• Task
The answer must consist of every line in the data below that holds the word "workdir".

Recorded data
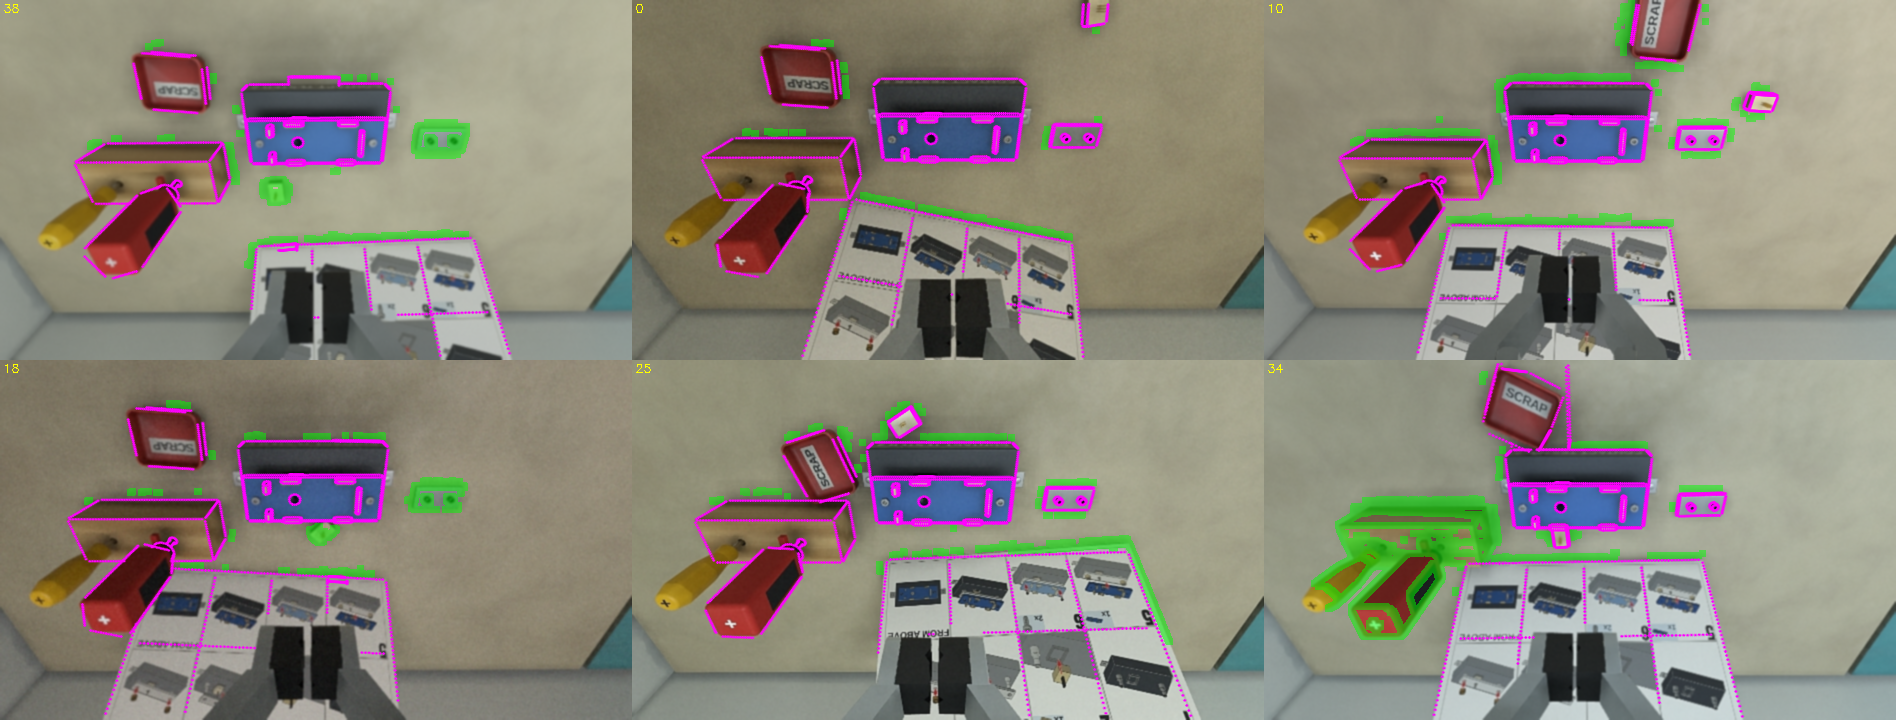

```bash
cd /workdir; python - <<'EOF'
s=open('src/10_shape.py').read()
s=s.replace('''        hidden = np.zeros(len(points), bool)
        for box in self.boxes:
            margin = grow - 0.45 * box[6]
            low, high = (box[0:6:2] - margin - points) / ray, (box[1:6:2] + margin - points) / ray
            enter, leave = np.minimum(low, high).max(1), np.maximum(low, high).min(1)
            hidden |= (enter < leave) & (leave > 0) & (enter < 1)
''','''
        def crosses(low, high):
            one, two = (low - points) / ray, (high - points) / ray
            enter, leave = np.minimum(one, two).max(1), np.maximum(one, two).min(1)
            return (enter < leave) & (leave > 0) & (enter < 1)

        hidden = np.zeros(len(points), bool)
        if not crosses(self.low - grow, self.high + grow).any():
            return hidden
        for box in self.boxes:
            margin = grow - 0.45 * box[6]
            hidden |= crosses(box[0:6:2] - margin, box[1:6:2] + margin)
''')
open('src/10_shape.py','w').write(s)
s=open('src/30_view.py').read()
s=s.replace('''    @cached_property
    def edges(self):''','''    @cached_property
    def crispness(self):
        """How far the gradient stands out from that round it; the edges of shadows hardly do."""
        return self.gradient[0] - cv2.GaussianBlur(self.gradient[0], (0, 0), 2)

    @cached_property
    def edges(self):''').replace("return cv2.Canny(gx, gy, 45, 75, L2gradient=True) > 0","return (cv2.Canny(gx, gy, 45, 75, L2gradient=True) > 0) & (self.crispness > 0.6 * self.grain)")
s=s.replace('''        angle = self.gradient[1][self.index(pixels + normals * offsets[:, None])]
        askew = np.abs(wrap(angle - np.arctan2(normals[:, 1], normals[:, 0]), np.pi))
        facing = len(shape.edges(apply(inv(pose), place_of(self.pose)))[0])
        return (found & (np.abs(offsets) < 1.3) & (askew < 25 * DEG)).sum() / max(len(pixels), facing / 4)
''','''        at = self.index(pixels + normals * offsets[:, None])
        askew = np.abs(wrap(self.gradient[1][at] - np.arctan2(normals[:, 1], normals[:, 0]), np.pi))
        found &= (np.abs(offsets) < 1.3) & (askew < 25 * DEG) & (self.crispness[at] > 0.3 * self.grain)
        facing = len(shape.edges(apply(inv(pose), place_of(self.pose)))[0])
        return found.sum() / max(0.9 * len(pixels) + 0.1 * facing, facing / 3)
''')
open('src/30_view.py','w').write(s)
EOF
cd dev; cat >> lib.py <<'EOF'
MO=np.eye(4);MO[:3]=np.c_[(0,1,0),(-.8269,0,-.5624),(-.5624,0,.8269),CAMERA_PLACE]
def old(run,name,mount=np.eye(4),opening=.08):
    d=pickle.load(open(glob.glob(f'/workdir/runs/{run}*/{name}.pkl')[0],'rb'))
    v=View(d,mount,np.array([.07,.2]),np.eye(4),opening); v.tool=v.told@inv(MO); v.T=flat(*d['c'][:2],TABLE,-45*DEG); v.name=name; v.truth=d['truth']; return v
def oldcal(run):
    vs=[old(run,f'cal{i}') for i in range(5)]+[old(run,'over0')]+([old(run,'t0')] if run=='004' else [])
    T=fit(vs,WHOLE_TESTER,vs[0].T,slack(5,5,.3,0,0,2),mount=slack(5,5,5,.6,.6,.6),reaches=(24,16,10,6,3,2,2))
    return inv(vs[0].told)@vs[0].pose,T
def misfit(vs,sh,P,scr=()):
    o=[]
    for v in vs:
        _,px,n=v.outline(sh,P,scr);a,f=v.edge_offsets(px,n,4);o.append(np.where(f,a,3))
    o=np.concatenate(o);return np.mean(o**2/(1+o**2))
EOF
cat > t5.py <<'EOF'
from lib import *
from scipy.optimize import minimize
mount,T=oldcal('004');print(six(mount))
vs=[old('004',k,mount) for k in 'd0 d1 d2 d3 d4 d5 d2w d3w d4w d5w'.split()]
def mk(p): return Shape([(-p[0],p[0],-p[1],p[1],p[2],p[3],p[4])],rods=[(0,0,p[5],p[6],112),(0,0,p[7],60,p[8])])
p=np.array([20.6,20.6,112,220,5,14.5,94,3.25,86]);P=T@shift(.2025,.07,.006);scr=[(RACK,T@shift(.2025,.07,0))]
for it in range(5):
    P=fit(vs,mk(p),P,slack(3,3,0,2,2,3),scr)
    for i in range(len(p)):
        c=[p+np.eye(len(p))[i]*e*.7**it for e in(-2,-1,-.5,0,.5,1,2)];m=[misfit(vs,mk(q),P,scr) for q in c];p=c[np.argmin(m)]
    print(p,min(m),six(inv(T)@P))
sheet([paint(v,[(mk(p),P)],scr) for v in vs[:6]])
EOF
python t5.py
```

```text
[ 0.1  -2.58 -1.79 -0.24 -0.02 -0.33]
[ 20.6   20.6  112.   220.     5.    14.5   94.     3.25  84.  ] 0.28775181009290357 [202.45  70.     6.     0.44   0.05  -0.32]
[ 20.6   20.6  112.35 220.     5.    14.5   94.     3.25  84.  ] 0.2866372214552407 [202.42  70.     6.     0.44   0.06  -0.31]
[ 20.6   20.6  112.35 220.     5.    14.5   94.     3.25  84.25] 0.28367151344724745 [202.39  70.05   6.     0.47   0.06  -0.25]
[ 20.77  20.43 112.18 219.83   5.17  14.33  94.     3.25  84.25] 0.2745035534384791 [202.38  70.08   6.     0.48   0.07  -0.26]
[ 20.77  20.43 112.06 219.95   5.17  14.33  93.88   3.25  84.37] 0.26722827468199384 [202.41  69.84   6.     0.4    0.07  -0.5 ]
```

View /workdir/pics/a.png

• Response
cd /workdir; python - <<'EOF'
    d=pickle.load(open(glob.glob(f'/workdir/runs/{run}*/{name}.pkl')[0],'rb'))
View /workdir/pics/a.png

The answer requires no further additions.